Kenneth Ernest ROBINSON

Doctor of Letters
honoris causa

Before I assume the role of Dr. Robinson, one of the University's most recent graduates, may I, on behalf of all members of the University, welcome you, Sir, on this the first occasion on which you have presided as our Chancellor at a Congregation? We all realize that this is but one of many roles you are called upon to perform and we greatly appreciate the time and attention which our Chancellors have given to our concerns.
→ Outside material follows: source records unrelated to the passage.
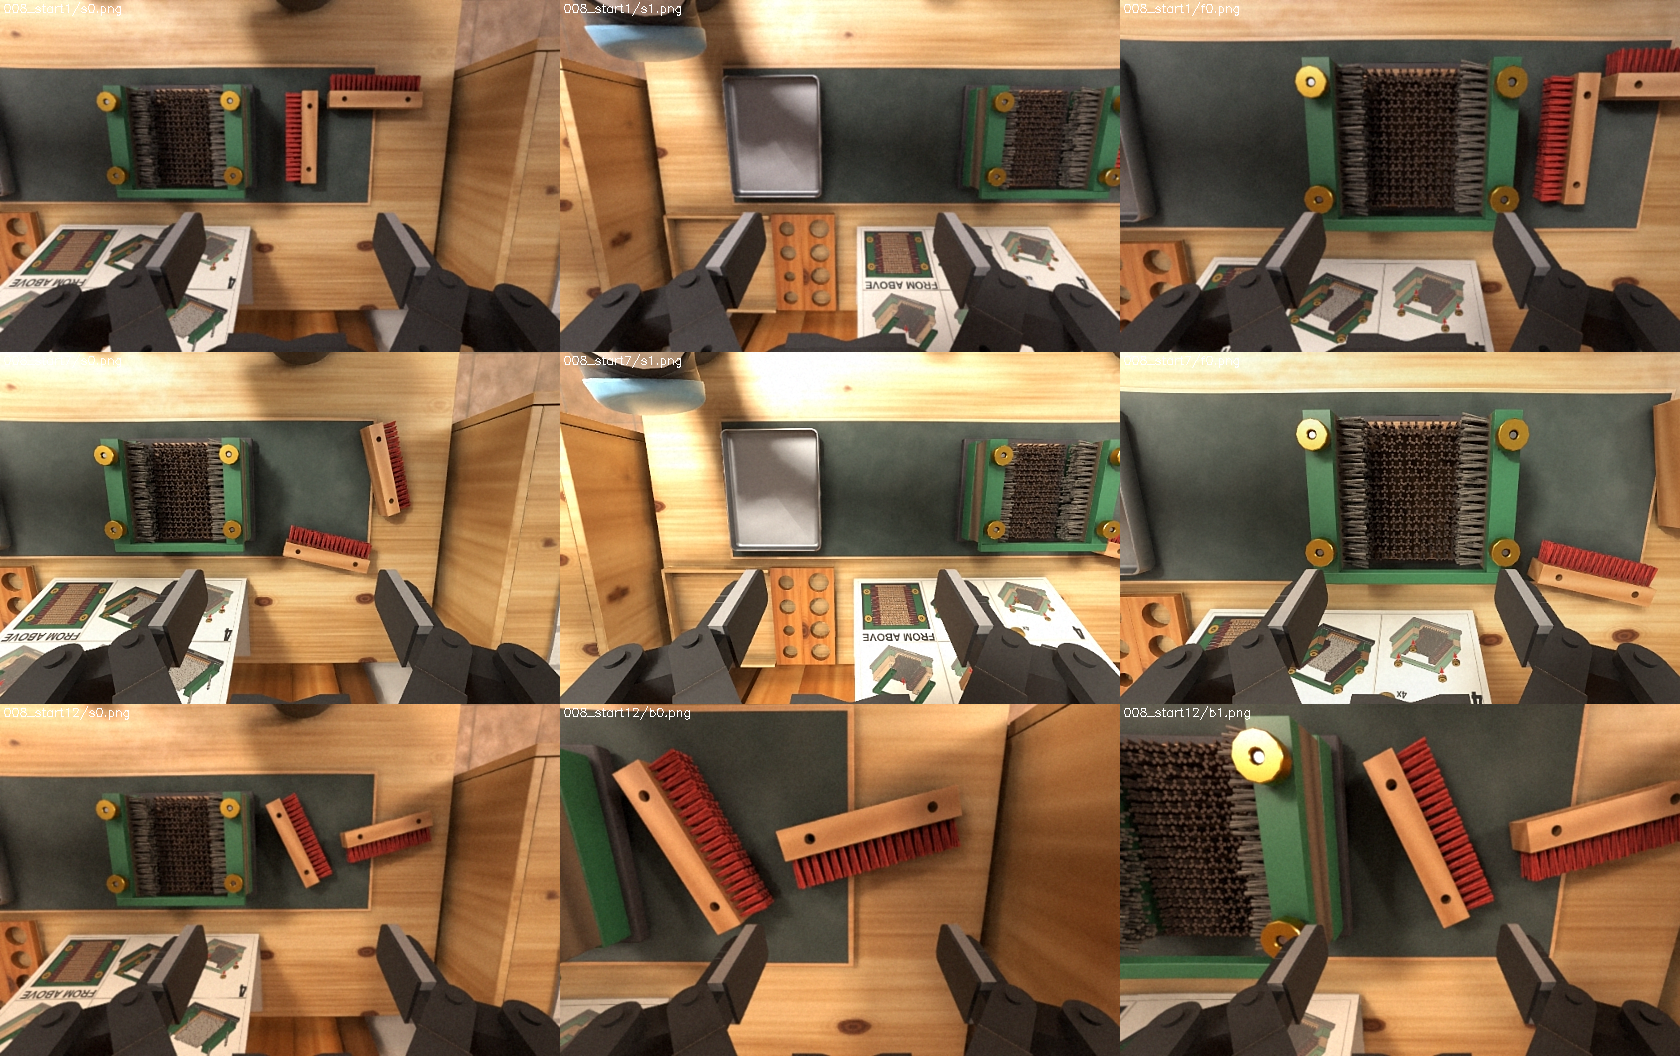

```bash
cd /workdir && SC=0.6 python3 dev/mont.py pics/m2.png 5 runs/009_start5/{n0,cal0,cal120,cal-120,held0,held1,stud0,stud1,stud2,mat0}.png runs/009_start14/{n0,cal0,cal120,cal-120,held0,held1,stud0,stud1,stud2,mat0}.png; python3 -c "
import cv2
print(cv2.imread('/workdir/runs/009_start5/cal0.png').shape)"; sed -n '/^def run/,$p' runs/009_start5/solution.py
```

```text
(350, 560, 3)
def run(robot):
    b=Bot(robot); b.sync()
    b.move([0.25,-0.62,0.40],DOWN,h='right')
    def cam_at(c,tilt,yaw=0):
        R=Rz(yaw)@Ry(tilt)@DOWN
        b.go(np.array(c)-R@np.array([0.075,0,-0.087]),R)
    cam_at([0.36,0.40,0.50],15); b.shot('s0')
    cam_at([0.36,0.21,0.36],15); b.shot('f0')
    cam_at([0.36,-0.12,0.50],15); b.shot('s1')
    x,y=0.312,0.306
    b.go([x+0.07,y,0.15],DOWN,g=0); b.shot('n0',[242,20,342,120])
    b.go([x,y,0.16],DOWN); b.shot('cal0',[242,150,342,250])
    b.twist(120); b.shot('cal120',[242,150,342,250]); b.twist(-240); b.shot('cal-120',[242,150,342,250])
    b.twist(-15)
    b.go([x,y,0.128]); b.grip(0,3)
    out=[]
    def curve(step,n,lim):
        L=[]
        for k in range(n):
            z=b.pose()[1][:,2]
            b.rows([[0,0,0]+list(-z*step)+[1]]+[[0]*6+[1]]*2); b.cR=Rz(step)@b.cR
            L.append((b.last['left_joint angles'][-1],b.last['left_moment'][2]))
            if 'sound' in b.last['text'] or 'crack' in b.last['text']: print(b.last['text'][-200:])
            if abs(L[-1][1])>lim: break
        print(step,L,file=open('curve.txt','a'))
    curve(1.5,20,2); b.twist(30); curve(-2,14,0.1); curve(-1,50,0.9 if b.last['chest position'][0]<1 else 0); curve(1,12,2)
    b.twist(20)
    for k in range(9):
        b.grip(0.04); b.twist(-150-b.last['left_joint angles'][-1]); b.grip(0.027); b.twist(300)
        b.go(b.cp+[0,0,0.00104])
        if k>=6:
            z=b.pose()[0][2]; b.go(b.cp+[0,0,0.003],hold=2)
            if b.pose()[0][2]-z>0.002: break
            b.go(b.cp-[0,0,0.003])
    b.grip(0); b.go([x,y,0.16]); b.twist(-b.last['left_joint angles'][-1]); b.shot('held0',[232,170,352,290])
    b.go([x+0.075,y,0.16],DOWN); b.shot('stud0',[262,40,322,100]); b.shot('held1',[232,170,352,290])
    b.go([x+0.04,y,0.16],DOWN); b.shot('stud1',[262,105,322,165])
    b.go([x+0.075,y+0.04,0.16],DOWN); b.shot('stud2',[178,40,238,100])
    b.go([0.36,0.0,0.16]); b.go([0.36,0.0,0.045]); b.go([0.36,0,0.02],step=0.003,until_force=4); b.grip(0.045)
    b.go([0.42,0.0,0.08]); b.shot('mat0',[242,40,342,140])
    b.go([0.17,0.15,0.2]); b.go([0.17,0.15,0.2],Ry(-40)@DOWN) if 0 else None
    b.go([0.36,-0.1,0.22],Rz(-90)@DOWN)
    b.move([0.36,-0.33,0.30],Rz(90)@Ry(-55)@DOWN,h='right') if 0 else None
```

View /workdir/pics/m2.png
I am very sensible of the honour of being asked to speak today on behalf of your new honorary graduates - all the more so at a Congregation which may be said to mark the University's sixtieth anniversary - the Building in which we meet was first opened on 11 March 1912 by our first Chancellor, Lord Lugard. We are all of us most grateful to the University for honouring us this evening and united in our appreciation of being included in the not very long but very distinguished list of those on whom the University has conferred its highest award. One of us must, I believe, feel a satisfaction which is not open to the rest of us for there is surely something specially satisfying about being made and honorary graduate of the University in which your undergraduate years were spent. On that account Dr. Chun must feel something extra on which we should all like to congratulate her.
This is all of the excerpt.